В 1887 году мне минуло семь лет, мать, убедившись, что я «отстал» и что «преждевременное развитие» с меня стерто, сама поняла, что меня пора учить грамоте, которую я забыл и которой я еще владел четырех лет; новый цикл мучений имеет место: обучение меня грамоте; именно потому, что обучала мать, выказавшая гениальную просто способность не уметь обучать, я не мог грамоты осилить около полугода; урок чтения начинался трясом, продолжался слезами, кончался угоном меня.
— Пошел, — не могу с тобой заниматься.
Но и этот угон, — не разрешение: горе мне, если я раз пять не приду умолять, чтобы мать сменила гнев на милость и чтобы «урок» имел продолжение.

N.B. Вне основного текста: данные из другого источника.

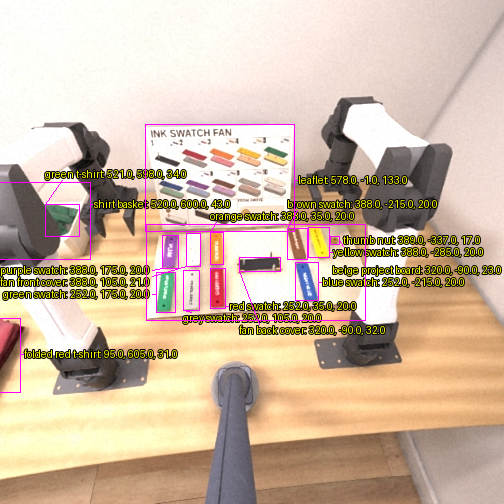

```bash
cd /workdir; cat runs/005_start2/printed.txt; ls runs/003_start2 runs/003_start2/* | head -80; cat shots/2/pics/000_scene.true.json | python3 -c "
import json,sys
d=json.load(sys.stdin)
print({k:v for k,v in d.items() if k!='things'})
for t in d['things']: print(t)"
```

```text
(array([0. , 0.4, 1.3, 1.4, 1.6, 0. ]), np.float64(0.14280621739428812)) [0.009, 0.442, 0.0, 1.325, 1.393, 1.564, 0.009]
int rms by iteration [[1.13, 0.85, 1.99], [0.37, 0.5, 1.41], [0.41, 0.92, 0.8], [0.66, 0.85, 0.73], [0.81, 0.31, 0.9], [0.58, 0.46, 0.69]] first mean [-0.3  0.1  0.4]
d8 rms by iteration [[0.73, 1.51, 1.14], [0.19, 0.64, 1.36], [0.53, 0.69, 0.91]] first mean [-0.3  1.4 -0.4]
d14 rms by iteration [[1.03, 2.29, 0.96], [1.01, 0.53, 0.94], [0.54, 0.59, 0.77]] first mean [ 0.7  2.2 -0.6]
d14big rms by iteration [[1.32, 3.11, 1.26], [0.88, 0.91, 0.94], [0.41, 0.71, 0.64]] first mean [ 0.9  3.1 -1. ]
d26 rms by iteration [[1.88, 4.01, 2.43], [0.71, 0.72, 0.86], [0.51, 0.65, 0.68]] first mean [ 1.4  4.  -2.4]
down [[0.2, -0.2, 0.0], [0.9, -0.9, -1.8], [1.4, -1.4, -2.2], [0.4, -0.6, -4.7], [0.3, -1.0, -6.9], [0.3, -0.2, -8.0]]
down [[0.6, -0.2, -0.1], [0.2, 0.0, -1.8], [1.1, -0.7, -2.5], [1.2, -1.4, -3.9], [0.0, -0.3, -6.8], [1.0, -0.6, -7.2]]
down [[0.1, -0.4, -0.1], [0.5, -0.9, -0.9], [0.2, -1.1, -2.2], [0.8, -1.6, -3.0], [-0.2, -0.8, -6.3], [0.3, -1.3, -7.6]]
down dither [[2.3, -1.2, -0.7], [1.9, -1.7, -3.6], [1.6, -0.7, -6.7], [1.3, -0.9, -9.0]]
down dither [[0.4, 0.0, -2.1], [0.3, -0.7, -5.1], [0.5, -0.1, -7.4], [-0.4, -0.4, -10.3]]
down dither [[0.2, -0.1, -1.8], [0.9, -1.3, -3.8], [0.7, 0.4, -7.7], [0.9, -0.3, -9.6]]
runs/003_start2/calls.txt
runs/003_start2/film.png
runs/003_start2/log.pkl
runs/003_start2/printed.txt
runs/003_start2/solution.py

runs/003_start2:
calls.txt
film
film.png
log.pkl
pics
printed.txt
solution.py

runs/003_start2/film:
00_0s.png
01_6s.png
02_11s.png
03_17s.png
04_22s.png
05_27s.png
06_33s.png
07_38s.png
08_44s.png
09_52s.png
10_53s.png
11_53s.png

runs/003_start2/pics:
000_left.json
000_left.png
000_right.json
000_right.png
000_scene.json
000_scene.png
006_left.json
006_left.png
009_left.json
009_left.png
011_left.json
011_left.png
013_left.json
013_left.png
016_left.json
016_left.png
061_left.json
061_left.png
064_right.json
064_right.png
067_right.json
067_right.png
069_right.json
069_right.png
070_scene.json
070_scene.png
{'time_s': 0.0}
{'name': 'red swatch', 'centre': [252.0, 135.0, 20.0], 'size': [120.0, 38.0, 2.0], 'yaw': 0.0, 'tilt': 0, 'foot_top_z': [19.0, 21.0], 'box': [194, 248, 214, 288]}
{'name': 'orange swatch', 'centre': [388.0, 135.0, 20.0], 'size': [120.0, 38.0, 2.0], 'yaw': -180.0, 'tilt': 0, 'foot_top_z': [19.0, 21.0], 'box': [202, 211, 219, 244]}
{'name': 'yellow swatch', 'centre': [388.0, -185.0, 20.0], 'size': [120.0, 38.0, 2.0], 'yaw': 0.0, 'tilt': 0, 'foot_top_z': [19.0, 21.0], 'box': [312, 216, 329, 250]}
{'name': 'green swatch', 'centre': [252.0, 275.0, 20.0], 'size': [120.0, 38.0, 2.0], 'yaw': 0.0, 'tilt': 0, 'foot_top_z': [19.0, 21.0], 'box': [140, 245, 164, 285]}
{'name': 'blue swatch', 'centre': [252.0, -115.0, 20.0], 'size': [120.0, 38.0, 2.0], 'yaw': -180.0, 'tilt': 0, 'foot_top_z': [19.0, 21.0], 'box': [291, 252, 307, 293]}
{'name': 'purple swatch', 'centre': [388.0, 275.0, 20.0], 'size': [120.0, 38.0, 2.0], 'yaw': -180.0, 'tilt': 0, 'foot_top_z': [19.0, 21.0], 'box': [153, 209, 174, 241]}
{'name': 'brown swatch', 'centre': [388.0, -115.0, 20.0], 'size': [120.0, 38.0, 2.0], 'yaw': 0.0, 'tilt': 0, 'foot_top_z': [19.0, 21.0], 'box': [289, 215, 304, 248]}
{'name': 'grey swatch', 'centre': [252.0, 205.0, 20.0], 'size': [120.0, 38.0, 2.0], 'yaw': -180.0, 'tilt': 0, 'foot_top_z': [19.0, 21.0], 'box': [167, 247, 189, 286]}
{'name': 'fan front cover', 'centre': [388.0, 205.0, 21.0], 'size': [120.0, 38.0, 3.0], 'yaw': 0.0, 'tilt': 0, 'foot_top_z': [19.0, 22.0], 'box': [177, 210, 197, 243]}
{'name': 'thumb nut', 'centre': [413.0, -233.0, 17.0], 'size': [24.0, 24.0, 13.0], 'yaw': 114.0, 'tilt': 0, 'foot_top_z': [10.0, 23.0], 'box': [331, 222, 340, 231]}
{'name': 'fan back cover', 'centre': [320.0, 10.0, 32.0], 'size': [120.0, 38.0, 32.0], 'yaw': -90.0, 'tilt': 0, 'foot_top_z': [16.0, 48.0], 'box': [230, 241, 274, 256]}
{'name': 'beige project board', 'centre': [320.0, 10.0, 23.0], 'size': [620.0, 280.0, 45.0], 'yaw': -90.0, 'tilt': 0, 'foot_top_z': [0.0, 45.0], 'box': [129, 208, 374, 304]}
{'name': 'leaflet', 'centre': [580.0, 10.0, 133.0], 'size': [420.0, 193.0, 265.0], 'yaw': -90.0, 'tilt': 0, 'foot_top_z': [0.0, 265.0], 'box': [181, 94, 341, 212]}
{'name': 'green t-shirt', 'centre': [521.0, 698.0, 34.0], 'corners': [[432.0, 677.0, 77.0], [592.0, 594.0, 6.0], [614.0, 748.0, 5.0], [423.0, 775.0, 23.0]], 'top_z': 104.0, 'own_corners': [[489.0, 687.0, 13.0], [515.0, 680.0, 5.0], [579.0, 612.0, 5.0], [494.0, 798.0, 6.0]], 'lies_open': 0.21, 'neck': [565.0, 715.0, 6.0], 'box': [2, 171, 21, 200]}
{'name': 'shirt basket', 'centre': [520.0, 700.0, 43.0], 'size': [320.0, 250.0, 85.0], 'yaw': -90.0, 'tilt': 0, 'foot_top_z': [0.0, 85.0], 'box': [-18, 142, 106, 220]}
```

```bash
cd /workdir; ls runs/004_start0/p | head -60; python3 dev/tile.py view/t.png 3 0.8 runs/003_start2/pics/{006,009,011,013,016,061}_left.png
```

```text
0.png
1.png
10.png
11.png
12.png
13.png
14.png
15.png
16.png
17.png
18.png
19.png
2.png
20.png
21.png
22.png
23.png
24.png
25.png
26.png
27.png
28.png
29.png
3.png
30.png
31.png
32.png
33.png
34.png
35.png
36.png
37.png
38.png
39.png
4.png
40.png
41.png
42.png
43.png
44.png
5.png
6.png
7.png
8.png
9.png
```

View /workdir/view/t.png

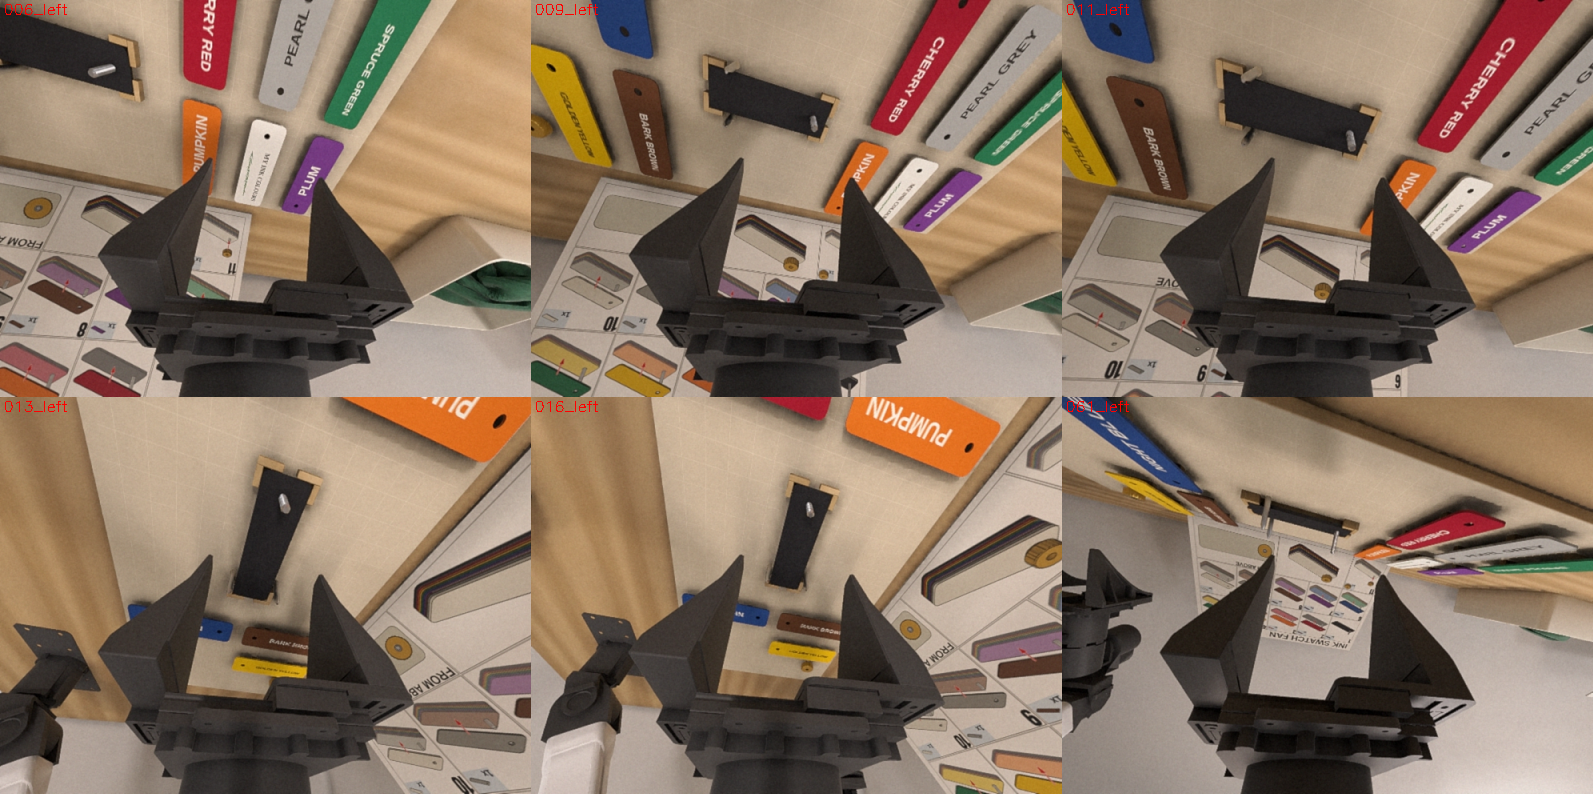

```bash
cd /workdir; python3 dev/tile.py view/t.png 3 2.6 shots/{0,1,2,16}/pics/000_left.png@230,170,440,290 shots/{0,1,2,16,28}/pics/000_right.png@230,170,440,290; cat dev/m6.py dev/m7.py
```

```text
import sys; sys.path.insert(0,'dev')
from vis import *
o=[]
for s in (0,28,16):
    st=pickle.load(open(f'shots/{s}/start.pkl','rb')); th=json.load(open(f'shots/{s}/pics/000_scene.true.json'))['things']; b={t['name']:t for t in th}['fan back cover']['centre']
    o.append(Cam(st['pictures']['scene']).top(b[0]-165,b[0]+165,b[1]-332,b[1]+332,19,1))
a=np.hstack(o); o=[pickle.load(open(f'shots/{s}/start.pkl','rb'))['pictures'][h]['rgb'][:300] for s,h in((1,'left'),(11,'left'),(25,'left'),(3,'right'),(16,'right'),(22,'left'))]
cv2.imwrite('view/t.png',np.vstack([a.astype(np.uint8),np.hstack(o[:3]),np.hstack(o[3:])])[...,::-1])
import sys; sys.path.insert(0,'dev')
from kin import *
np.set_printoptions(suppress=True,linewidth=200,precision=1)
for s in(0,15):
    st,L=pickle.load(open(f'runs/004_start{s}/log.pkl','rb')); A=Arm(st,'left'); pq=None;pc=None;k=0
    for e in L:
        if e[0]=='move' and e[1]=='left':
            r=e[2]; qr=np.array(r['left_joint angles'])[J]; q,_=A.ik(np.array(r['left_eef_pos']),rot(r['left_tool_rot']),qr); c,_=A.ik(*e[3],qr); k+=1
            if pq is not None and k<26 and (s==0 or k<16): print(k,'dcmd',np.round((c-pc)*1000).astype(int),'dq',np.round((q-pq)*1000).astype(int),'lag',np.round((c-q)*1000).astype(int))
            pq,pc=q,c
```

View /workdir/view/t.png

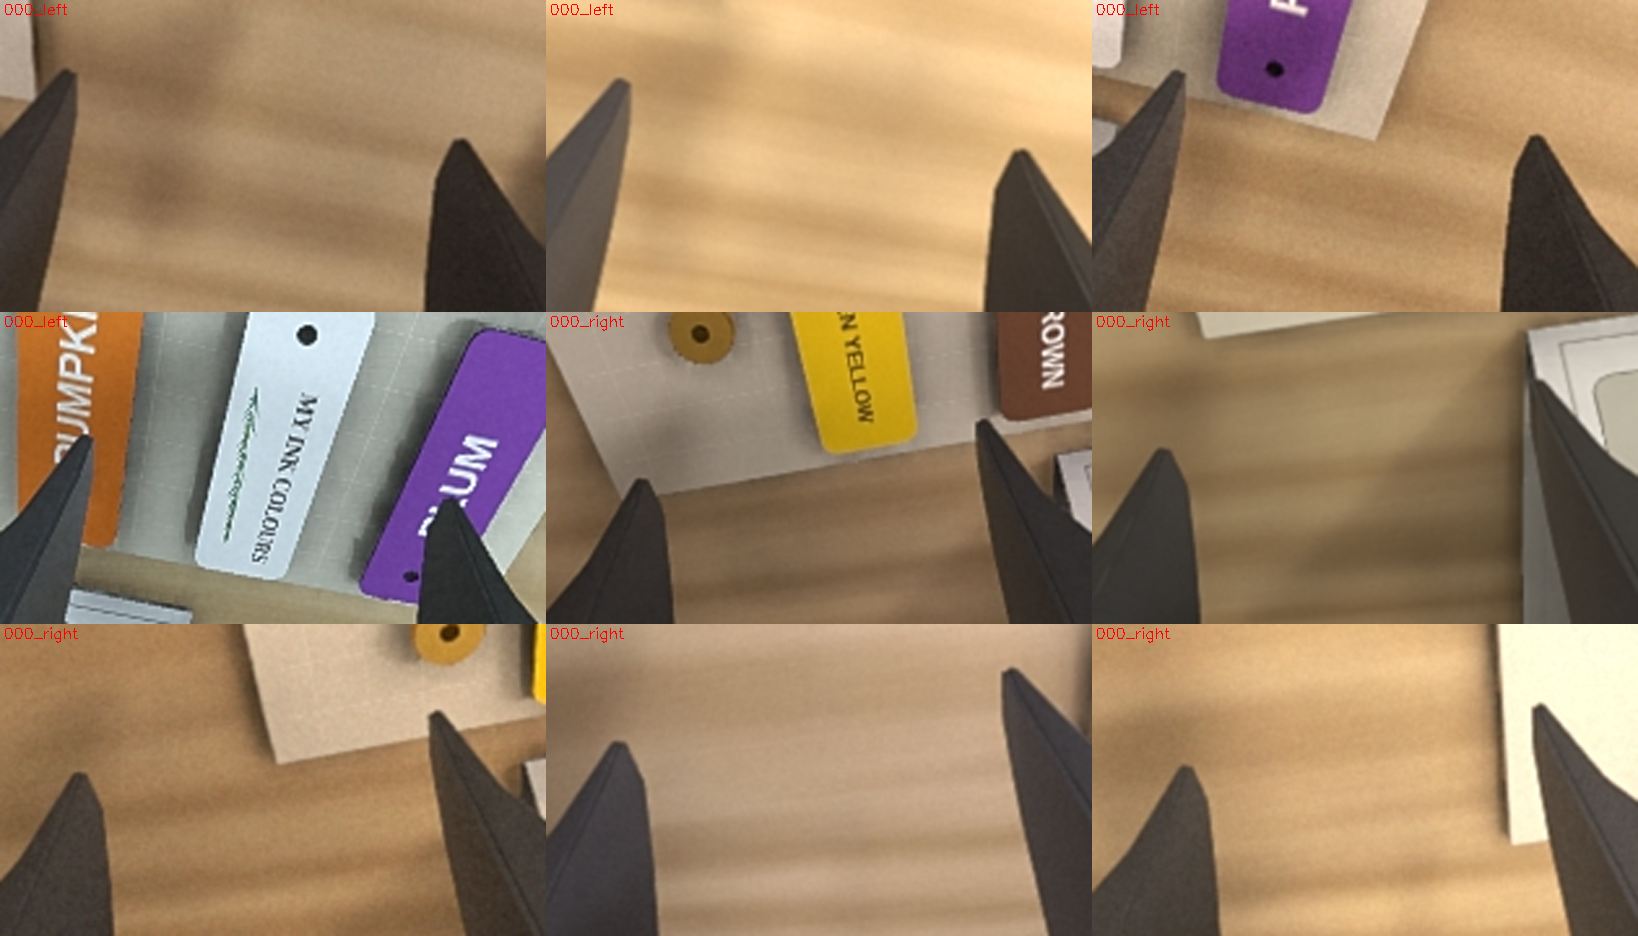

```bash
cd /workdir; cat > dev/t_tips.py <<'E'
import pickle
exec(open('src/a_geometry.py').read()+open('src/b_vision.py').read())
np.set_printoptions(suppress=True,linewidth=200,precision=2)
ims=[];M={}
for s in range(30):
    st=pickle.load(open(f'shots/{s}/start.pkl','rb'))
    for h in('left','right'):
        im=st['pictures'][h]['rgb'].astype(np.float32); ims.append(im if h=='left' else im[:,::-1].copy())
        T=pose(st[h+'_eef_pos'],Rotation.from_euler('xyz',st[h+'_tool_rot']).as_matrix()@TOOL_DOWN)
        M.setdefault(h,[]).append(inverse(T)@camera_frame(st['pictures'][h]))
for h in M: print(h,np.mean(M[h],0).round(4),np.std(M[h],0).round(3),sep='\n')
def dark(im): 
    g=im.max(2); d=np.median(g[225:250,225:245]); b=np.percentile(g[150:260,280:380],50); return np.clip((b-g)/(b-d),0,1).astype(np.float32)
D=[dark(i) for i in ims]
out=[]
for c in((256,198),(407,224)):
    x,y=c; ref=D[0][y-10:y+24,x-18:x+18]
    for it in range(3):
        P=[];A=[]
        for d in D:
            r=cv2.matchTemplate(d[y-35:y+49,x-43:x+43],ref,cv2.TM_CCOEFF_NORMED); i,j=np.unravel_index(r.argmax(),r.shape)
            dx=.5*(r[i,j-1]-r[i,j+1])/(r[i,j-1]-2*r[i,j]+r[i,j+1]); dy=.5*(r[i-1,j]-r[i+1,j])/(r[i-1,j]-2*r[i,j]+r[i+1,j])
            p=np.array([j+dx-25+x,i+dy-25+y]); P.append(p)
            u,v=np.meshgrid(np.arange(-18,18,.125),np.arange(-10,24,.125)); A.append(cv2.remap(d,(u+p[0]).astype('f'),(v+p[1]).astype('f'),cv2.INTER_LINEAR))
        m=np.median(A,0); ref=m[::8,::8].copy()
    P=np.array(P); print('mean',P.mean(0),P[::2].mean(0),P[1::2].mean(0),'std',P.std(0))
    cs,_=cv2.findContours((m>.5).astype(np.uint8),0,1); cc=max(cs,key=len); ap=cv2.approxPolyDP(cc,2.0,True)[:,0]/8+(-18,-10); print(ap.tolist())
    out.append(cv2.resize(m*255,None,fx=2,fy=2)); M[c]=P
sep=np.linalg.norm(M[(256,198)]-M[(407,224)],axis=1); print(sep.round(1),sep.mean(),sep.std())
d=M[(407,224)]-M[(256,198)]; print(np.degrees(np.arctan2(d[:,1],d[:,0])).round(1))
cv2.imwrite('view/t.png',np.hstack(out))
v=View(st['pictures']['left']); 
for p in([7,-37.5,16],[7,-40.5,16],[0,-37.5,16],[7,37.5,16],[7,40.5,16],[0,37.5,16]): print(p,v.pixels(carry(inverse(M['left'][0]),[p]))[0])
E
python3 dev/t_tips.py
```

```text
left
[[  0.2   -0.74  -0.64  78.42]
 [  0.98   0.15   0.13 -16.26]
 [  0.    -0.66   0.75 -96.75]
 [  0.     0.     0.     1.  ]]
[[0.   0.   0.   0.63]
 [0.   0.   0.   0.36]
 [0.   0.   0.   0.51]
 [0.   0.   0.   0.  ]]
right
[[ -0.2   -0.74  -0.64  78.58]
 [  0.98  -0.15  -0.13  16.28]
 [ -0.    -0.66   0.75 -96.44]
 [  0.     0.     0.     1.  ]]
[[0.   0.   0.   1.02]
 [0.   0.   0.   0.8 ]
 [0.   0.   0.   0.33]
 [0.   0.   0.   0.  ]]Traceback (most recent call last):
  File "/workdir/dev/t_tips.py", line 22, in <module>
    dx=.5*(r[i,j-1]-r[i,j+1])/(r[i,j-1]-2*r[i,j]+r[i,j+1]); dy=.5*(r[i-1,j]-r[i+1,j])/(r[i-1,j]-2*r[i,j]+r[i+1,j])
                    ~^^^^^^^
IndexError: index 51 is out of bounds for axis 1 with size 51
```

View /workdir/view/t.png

Мучение номер два: с этого же времени меня начали обучать музыке, которую я боготворил из постельки и которую едва не возненавидел у рояля, когда над пальцами моими гулял карандаш матери, ударяющий больно по пальцу, взявшему неверную ноту; и тут — тряс, слезы, угон; и — мольба о продолжении урока. С первого урока я был объявлен немузыкальным, лишенным художественного чутья; «второй математик», временно угасший от моих гримас «под дурачка», воскрес у рояля; кричалось, что все математики не понимают музыки; я — тоже; следовательно, я — второй математик.
День проходил под знаком двойного терзания: урок грамоты, урок музыки; я жаждал ночи, постельки, или вечера, когда отец уйдет в клуб, а мать — уедет в гости. Но наслажденье Бетховеном и Шопеном из постельки продолжалось. Засыпал я с тяжелым чувством перед завтрашним днем, который не мог принести ничего радостного; именно в эти годы я пережил четырехстишие Брюсова:
И ночи и дни примелькались,
Как дольние тени волхву…
В безжизненном мире живу:
Живыми лишь думы остались.
Никогда потом я не переживал такого пессимизма; позднее, играя в пессимизм шопенгауэровской системы, я лишь вспоминал этот период жизни; философия Шопенгауэра была мне скорее эстетическим феноменом воспоминаний о прошлом; потому-то я и говорю, что я «играл» в пессимизм, когда уже не был пессимистом; в описываемые годы мне было не до игры; ведь настоящего у меня не было; не было детства в детстве; от детскости оставалось лишь тяжелейшее сознание, что я продан, как раб, в неволю взрослым; а о будущем еще не было никаких мыслей: ни планов, ни заданий, ни надежд; лишь тяжелое ощущение энного ряда лет «учебы», которая началась таким ужасом, как обучение меня грамоте и музыке; я думал: если дома меня так учат, то что же будет в гимназии?